Виделось ей, как в бессилье скрюченный на морозе вгрызался зубами и руками в крутой склон дед, как он плакал и выкликал проклятия, как было уступил жизни поражению. Но вдруг зашептал, закашлял страшные слова, закрестился наоборот, оборвал гайтан и запустил прочь от себя нательник. И нашептал себе на проклятие страшное существо, не стоящее на месте, все время изломом двигающееся в пространстве, неясное, исчезающе-прозрачное, сливающееся с мраком ночи.

И заказал дед существу, чтобы тот, другой, молодой и сильный, канул со света вместо него, чтобы не было более ему старому в семье указа и опасности. Посулил за такое судьбы разрешение, беспредельно отчаявшись под гнетом обиды, любой от себя изъян, любое от души или тела избавление. И налетело ломающееся во все стороны существо, исчезающее в подлунном мраке, на деда и долго терзало его, вскидывая вверх длинные костлявые руки-поветвия, изымая нетелесные части его души, точно потроха вытягивало у птицы, на убой назначенной... (...)» (рассказ «Сани»).

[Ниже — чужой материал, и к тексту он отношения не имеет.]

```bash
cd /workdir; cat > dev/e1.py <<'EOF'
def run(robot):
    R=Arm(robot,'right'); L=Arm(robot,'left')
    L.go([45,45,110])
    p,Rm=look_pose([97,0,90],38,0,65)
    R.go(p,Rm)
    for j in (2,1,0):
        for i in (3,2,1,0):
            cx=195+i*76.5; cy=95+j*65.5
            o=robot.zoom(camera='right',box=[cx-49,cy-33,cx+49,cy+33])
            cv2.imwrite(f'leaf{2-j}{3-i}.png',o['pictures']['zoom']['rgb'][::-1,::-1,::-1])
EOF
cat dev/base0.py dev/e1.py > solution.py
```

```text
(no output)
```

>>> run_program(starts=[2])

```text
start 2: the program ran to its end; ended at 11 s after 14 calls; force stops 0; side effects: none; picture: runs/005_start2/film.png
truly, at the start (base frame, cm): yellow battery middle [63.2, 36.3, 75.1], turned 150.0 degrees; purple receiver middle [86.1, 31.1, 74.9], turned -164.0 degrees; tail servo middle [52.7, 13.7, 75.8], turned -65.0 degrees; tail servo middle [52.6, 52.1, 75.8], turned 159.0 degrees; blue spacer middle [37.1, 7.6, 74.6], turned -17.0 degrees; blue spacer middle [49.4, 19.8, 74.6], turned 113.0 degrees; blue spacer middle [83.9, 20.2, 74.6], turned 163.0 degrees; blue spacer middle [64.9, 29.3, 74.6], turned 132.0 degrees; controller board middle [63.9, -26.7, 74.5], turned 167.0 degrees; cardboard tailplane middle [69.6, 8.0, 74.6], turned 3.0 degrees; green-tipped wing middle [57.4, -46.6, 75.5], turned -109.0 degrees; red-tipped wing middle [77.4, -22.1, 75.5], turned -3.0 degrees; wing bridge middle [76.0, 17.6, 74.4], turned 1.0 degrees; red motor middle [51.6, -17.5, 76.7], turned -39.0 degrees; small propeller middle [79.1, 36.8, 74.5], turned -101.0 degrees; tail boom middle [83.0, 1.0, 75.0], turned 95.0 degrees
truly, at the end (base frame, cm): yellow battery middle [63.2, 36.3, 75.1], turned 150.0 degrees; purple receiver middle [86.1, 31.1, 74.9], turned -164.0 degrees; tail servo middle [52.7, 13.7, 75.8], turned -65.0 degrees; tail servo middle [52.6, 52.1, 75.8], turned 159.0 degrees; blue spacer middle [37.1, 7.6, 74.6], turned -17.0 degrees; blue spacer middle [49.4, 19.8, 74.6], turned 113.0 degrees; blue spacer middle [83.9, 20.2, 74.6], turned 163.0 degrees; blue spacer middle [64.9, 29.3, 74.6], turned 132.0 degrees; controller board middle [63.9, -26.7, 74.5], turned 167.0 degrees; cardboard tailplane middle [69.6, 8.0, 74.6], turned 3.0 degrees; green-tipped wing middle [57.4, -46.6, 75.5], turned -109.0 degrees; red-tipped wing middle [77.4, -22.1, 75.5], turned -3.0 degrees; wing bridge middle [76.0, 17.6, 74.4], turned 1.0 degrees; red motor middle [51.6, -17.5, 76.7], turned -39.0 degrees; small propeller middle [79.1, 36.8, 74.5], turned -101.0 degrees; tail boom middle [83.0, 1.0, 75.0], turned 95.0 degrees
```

Жизнь призвана бороться со смертью за самое себя; жизнь не хочет принимать назначенную смерть, обниматься с нею. И умирающий, оказывается, может со смертью договориться, ибо всемирной смерти, пустынного мирового «черного квадрата», нет, а есть всеобщая жизнь, и в Иномирии тем более: приговоренный старик не умирает, он остается жив, потому что, желая еще кусок времени прожить на земле, набрался храбрости и вышел на прямое общение с представителем Незнаемого.

Сын восхотел сгубить отца, а отец, получается так, на тот свет отправил сына. Кто кого! Так был нарушен древний жестокий уклад... Так в зимней таежной деревне, в зеркальном льду отражается страшная кровавая Библия.

«(...) — Где твой сын? — только и спросила Грая, не имея сил скрывать негодования, догадки свои жуткие и подозрения.

— Почем я знаю? Враз от оврага с вами ушел. Вишь, забрал рыску да кинул, а? — заскрипел осипшим голосом дед. — А мож, и нет, тож не было в схоронном месте рыски, обманул я его, чтобы себя поизбавить. А и равно не помогло. Чего удумали... на санках... — И дед недобро посмотрел на мать. — Волки, значит, али вепрь... кто теперь разберет. А из запасов своих кой-чего я, сноха, принес. Покрывай на стол, приокончим, так снова схожу. Глядишь, и забудется стужа. Да и в лес отправимся с Гарей. Давно уж его пора, отец совсем обабил, теперя я в руки парня возьму. — И дед всучил матери тугой мешок съестных припасов, направившись к мойке.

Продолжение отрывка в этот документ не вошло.